35 Jesus heard that they had cast him out, and having found him, he said to him, Thou, dost thou believe on the Son of God?
Jesus vernam, dat men hem buiten geworpen had; en toen Hij hem aantrof, sprak Hij tot hem: Gelooft ge in den Mensenzoon?
36 He answered and said, And who is he, Lord, that I may believe on him?
Hij antwoordde: Wie is het, Heer; dan zal ik in Hem geloven.
37 And Jesus said to him, Thou hast both seen him, and he that speaks with thee is he.
Jesus sprak tot hem: Ge hebt Hem gezien; Hij is het, die met u spreekt.
38 And he said, I believe, Lord: and he did him homage.
Toen zei hij: Heer, ik geloof. En hij wierp zich voor Hem neer.
39 And Jesus said, For judgment am I come into this world, that they which see not may see, and they which see may become blind.
En Jesus sprak: Tot dit vonnis ben Ik in deze wereld gekomen: dat de blinden zouden zien, en de zienden blind zouden worden.

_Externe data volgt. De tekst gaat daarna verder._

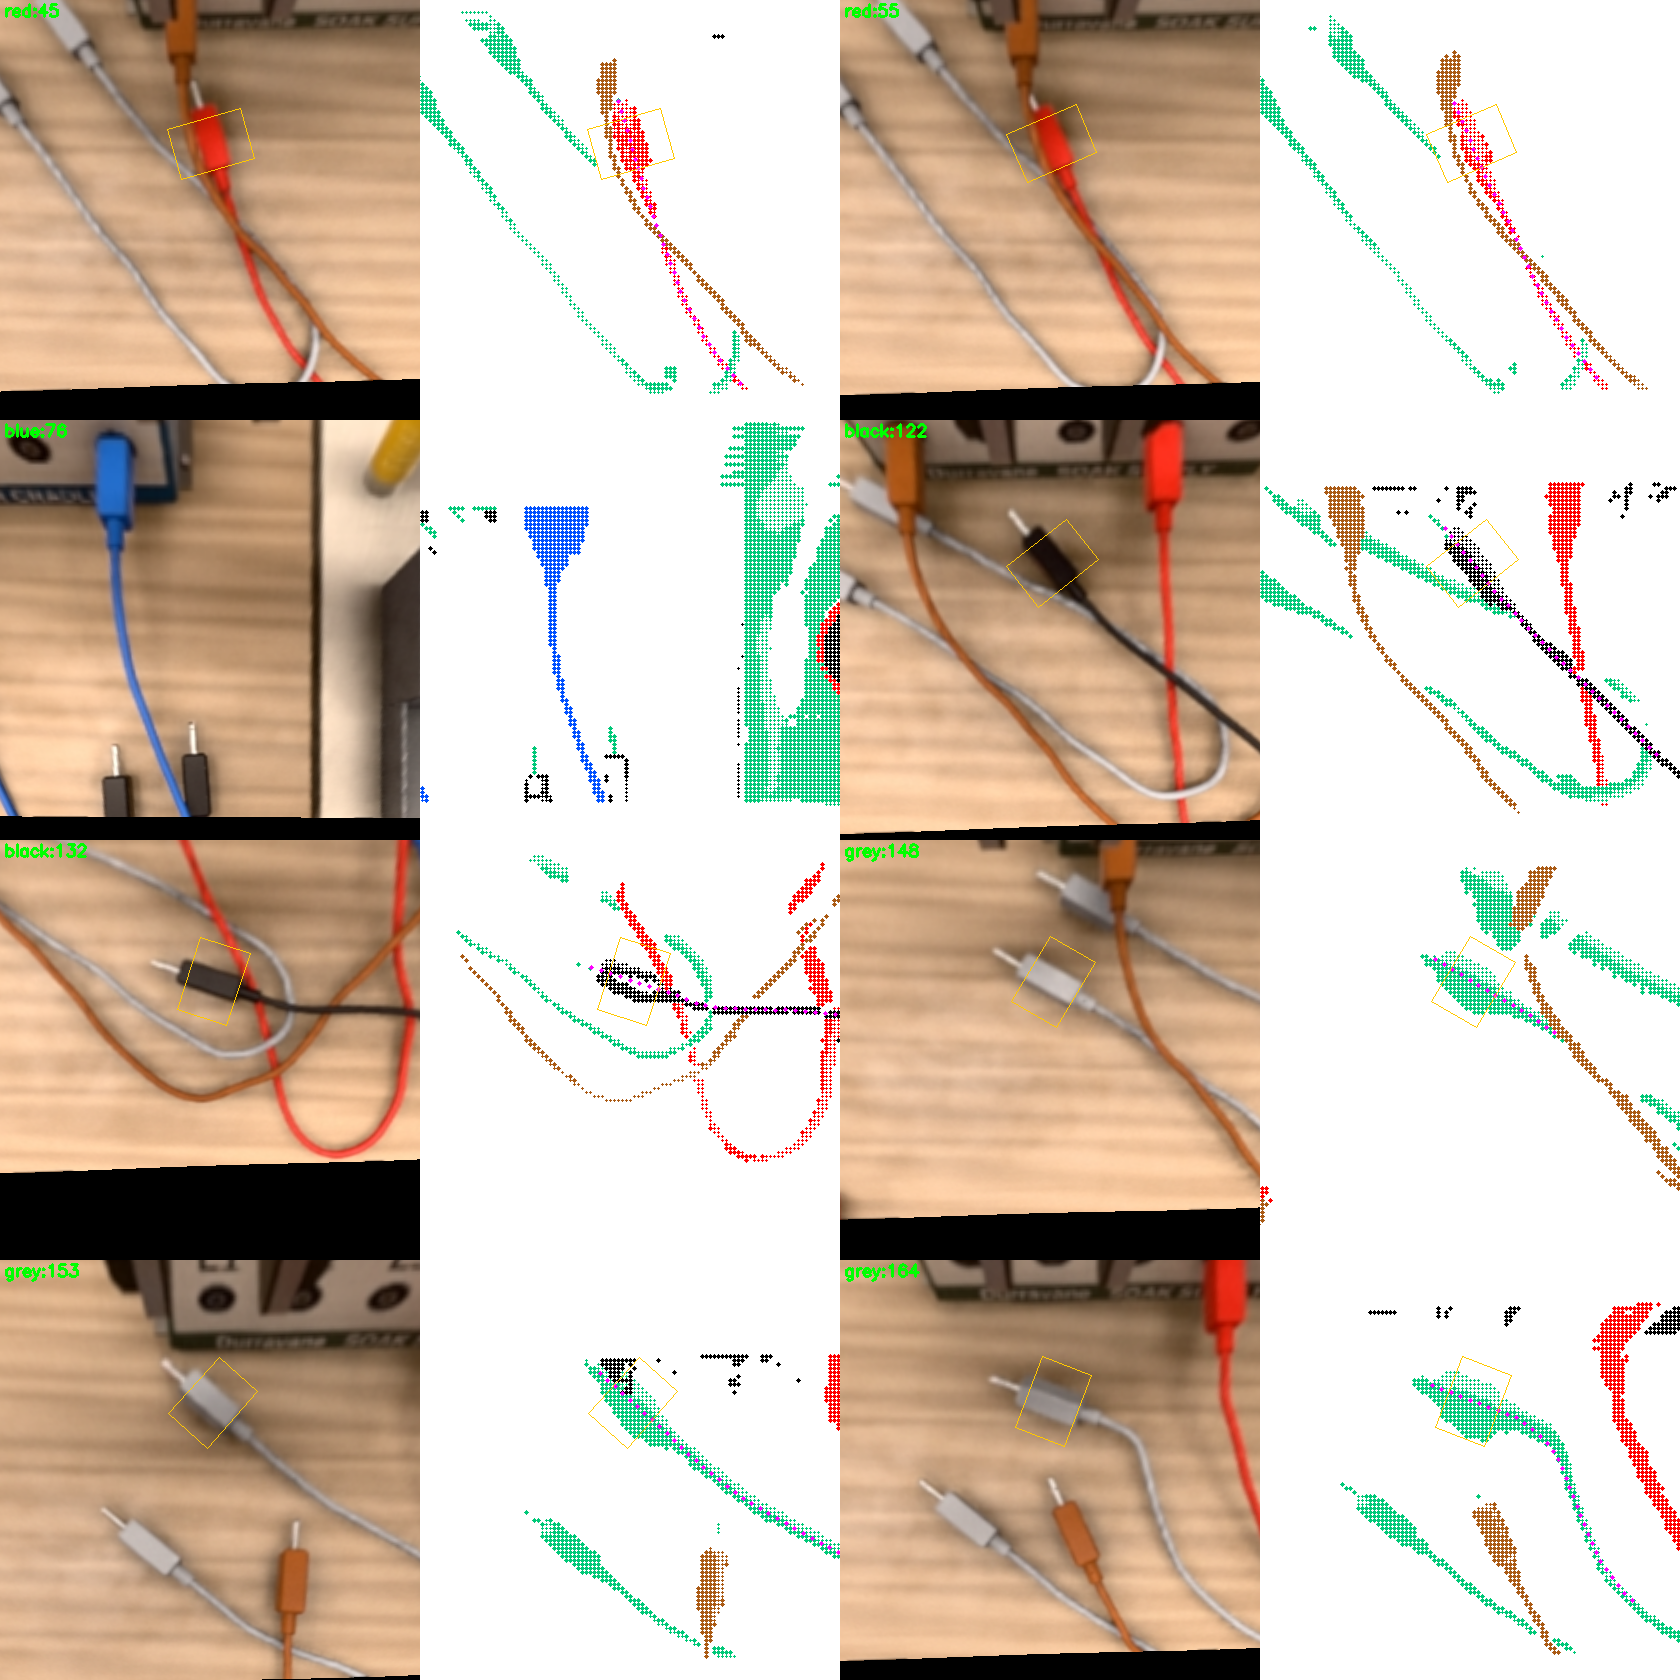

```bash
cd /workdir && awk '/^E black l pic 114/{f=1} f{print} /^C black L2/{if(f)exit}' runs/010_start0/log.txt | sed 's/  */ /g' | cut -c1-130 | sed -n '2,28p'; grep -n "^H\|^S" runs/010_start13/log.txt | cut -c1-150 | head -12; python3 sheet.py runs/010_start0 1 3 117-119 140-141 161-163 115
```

40 And [some] of the Pharisees who were with him heard these things, and they said to him, Are we blind also?
Enige farizeën, die bij Hem waren, hoorden dit, en zeiden Hem: Zijn ook wij soms blind?
41 Jesus said to them, If ye were blind ye would not have sin; but now ye say, We see, your sin remains.
Jesus sprak tot hen: Als gij blind waart, hadt gij geen zonde; maar nu gij zegt: We zien; nu blijft uw zonde.